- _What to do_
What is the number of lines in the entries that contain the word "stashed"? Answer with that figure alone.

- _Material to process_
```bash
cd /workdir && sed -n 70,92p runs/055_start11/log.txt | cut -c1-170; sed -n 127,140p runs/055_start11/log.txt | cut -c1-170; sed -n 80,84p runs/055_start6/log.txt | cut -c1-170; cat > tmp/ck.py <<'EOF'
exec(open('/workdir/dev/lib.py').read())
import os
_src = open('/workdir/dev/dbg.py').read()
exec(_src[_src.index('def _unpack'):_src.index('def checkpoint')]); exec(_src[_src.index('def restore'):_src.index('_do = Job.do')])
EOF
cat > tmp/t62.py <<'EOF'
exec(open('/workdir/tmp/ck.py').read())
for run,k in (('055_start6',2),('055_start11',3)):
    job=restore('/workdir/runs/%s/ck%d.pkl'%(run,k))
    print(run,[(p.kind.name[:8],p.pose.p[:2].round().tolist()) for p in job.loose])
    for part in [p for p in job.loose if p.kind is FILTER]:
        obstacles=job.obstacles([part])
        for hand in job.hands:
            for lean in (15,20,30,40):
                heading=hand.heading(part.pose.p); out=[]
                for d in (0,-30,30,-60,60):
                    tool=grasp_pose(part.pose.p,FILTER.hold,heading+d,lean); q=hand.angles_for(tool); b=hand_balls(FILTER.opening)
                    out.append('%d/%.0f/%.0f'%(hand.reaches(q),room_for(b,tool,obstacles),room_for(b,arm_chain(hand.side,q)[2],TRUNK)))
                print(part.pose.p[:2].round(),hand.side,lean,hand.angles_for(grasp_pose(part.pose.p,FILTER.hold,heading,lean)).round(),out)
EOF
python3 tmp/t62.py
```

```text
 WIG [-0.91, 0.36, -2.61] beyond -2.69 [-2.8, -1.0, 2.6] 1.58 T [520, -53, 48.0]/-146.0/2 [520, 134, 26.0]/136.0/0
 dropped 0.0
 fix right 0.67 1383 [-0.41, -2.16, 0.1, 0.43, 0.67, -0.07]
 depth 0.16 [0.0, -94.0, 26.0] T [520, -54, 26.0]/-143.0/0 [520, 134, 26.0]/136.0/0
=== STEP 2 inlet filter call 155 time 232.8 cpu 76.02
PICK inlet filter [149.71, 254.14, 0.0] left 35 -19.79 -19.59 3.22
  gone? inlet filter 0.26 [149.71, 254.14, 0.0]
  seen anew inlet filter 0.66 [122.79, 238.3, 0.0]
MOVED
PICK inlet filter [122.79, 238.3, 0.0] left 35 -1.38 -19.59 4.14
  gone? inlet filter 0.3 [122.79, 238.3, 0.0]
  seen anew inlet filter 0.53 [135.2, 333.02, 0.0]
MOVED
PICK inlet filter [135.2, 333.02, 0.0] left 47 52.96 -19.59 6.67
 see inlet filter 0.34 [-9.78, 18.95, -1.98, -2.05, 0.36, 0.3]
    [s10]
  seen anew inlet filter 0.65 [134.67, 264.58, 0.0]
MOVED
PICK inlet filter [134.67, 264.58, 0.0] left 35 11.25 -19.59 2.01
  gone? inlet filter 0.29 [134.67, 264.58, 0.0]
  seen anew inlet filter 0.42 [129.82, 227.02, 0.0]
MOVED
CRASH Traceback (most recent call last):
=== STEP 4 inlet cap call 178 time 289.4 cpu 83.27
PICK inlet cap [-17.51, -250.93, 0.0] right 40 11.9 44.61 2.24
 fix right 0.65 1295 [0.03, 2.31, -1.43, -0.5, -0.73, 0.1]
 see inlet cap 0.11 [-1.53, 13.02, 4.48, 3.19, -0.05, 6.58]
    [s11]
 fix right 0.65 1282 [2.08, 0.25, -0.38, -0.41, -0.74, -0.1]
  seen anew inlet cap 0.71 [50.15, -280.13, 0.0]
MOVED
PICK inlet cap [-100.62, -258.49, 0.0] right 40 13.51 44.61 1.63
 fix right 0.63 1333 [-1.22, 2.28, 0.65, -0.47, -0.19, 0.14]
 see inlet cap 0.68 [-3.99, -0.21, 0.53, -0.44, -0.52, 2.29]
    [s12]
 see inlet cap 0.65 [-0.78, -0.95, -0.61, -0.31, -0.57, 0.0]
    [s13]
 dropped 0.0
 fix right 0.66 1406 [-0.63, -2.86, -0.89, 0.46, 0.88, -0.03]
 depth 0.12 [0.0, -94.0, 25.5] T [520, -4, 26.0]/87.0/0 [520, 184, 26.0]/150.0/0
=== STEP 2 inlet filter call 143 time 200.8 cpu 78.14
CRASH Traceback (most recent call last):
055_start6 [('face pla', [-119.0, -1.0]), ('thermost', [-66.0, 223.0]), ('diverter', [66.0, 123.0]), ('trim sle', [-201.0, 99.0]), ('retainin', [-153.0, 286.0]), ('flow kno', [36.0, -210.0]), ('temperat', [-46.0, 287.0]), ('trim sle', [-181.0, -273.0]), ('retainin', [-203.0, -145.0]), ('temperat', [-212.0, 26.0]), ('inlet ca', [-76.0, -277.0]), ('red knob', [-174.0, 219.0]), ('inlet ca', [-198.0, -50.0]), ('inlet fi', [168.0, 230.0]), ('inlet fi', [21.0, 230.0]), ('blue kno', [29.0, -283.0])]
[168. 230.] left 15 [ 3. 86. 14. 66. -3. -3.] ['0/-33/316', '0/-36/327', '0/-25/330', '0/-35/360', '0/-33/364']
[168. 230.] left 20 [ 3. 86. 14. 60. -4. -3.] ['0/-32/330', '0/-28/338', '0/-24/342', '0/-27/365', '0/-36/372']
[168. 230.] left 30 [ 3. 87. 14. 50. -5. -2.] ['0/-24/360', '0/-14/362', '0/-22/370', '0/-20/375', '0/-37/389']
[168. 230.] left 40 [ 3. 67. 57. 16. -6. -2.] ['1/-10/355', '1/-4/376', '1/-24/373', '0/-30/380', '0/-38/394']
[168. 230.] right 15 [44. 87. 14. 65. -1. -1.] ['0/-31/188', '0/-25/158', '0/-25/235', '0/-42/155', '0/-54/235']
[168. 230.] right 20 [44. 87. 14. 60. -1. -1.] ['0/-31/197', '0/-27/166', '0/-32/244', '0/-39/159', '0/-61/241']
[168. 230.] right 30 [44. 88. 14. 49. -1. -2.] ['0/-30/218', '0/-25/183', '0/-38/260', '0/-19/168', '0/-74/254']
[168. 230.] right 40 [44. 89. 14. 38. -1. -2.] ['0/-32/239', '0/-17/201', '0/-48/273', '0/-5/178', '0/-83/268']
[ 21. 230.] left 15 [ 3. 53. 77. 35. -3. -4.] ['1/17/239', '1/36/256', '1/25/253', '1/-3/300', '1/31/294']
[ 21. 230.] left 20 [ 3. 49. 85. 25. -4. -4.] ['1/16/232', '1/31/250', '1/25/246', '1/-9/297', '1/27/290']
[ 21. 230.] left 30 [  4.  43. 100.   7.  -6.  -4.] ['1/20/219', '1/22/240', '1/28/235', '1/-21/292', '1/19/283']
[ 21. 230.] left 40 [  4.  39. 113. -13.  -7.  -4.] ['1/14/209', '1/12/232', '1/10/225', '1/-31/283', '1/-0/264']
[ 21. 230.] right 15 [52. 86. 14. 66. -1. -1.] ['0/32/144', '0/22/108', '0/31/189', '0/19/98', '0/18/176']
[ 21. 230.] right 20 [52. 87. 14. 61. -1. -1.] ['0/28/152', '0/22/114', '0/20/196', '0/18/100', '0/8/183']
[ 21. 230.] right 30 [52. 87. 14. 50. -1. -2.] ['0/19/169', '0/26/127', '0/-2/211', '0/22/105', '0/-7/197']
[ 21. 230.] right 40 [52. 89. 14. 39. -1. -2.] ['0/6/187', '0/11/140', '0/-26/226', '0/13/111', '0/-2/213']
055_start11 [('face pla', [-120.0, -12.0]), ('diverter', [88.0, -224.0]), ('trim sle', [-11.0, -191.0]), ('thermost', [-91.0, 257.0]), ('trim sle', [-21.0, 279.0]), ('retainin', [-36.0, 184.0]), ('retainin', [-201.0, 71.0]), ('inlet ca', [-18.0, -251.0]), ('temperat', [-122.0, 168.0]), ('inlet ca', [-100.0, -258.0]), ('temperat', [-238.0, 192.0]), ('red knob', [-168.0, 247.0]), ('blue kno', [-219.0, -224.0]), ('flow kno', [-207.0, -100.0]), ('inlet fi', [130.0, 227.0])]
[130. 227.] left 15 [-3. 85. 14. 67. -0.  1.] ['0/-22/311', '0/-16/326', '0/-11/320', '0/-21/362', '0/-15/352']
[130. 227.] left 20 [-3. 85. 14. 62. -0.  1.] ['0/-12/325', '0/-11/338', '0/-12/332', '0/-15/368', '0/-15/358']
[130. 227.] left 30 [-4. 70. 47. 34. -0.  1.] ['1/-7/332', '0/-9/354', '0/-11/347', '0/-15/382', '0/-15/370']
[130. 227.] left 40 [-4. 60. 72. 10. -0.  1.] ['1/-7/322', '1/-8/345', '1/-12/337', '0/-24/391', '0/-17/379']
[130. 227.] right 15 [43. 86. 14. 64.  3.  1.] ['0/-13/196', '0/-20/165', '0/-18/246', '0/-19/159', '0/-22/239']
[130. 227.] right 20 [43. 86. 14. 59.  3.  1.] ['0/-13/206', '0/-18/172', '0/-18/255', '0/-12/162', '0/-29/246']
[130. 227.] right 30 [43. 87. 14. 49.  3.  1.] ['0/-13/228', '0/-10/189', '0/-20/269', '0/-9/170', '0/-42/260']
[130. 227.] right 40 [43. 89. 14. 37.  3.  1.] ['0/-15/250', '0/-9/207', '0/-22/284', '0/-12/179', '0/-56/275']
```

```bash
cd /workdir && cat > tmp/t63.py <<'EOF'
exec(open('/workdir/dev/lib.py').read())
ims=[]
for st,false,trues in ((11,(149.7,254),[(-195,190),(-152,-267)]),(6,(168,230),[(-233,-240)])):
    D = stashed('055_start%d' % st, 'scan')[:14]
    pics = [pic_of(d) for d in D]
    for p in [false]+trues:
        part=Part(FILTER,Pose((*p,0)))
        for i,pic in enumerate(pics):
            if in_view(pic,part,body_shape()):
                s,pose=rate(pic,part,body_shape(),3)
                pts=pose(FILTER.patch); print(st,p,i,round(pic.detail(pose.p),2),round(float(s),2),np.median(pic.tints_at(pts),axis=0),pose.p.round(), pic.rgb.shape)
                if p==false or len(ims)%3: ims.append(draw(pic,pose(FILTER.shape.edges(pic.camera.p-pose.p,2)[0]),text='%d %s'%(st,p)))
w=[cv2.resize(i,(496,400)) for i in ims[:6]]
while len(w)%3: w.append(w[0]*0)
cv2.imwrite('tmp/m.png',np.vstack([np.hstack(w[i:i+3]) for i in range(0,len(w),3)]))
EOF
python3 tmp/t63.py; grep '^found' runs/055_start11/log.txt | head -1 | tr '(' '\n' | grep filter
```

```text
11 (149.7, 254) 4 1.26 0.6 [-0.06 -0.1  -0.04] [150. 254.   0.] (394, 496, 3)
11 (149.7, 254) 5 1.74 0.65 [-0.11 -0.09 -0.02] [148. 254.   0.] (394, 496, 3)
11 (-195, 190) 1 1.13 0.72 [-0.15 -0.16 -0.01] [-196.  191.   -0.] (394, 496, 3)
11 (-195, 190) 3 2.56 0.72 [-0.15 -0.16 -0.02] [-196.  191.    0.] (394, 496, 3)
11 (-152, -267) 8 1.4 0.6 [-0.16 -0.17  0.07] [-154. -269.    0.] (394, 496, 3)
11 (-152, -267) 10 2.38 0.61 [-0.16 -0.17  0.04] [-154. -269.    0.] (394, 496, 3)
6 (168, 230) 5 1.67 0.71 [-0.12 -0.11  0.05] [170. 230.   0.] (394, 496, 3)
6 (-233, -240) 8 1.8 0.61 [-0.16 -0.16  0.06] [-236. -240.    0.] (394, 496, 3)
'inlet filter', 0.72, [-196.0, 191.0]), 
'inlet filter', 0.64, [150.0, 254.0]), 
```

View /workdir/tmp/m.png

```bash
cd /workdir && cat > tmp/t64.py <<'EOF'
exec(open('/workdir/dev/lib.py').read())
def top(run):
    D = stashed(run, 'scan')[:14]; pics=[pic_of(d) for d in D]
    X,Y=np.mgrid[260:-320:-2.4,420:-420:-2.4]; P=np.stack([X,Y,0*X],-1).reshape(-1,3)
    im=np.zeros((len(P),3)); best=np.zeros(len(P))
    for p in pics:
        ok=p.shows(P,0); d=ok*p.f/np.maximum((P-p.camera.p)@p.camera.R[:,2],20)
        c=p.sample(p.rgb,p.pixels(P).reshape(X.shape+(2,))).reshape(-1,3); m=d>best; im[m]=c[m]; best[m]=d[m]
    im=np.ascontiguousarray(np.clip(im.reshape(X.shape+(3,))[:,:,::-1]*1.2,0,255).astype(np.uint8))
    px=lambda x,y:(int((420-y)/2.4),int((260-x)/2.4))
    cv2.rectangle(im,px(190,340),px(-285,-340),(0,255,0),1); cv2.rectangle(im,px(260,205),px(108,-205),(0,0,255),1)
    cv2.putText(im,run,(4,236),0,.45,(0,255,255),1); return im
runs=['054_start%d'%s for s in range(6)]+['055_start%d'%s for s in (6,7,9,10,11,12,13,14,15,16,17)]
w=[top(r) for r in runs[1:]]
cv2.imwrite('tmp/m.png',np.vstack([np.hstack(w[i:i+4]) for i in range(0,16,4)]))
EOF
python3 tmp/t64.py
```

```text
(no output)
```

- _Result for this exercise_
2